The initial CPSC eFiling workflow is designed to process supported files without OCR and without sending uploaded content to an AI model as part of the core validation and generation flow. Any future use of OCR, AI, or an external document-processing provider would require separate review, updated disclosure, appropriate contractual controls, and a defined user-facing purpose before activation.

7. Temporary jobs and processing workflow

A compliance application organizes uploaded files, mappings, corrections, validation state, payment state, and output under a temporary job identifier. Job ownership and authorization are checked before sensitive actions.

A typical protected workflow is:

  1. the user opens the authorized application interface;
  2. supported source files are uploaded through HTTPS;
  3. file type, limits, structure, and parser safety checks are applied;
  4. data is mapped and validated within the isolated application workflow;
  5. the user reviews errors, missing information, mapping, and ready records;
  6. the backend recalculates scope, price, authorization, and regulatory-rule freshness before payment;
  7. the payment provider confirms the event through a verified server-side webhook;
  8. authorization, payment, selected records, and regulatory freshness are checked again after payment;
  9. a background worker generates the authorized output;
  10. the user receives a protected download;
  11. temporary source, job, and output data are deleted according to the disclosed retention window.

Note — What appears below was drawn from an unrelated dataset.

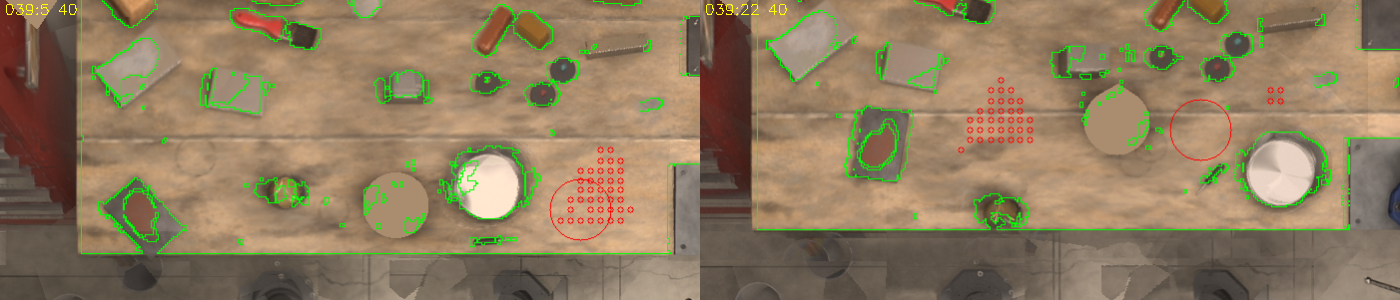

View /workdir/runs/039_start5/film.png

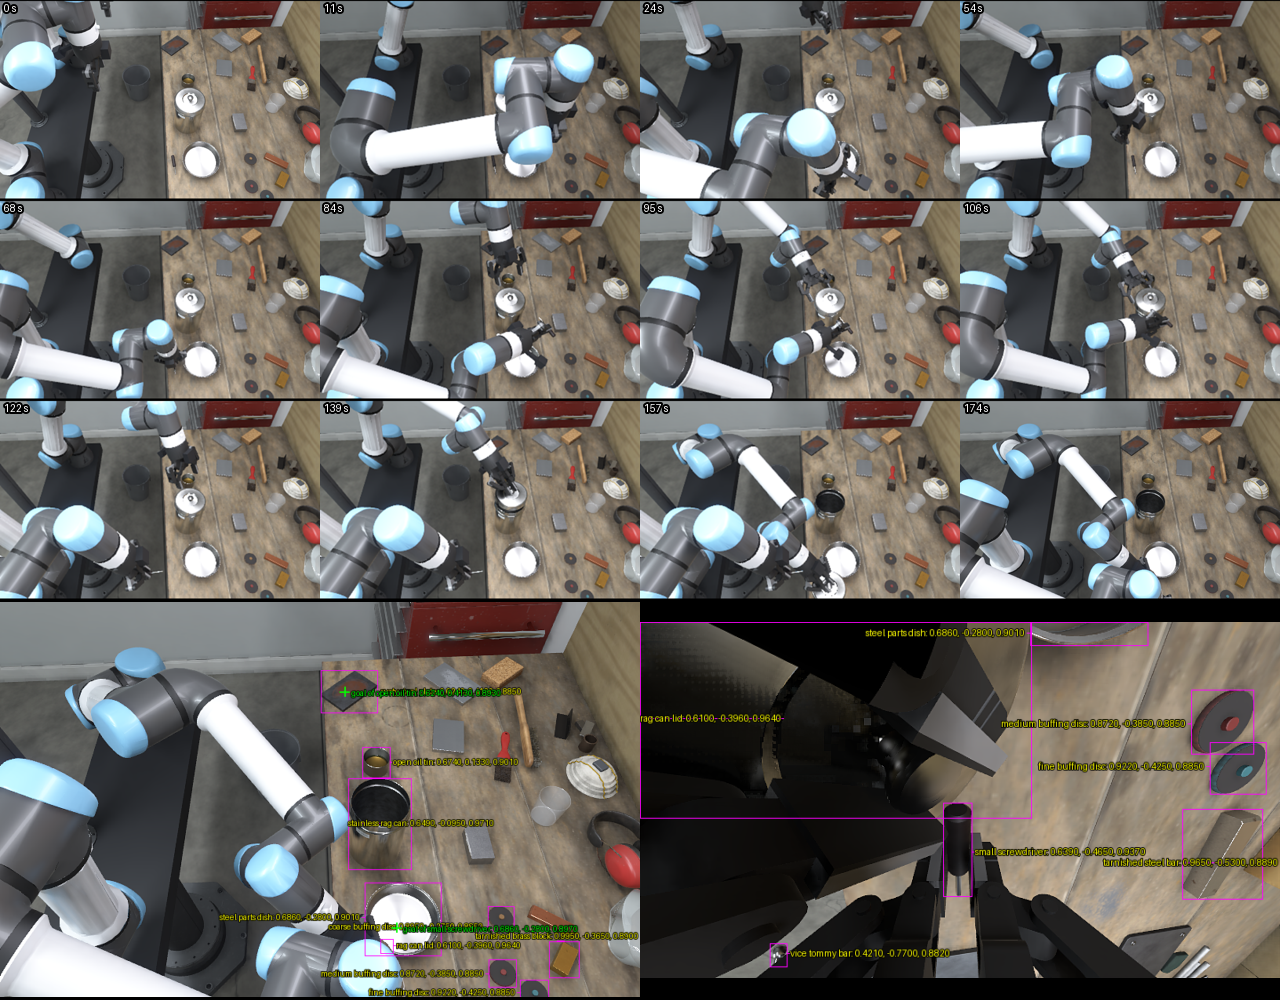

Client-side indicators are not treated as authoritative for payment, price, row selection, authorization, or rule version. Sensitive decisions are repeated server-side to reduce tampering, stale-state, and replay risks.

8. Generated files and protected downloads

Generated packages are not placed in publicly browsable folders. Delivery uses authorization-controlled access, unpredictable identifiers, limited availability, or another protected mechanism appropriate to the Service.

Download authorization may be tied to job ownership, payment status, expiration, permitted download state, or a secure one-time or time-limited token. Download links should not be shared publicly, forwarded to unauthorized recipients, stored in public documents, or submitted to third-party scanning services without considering the data involved.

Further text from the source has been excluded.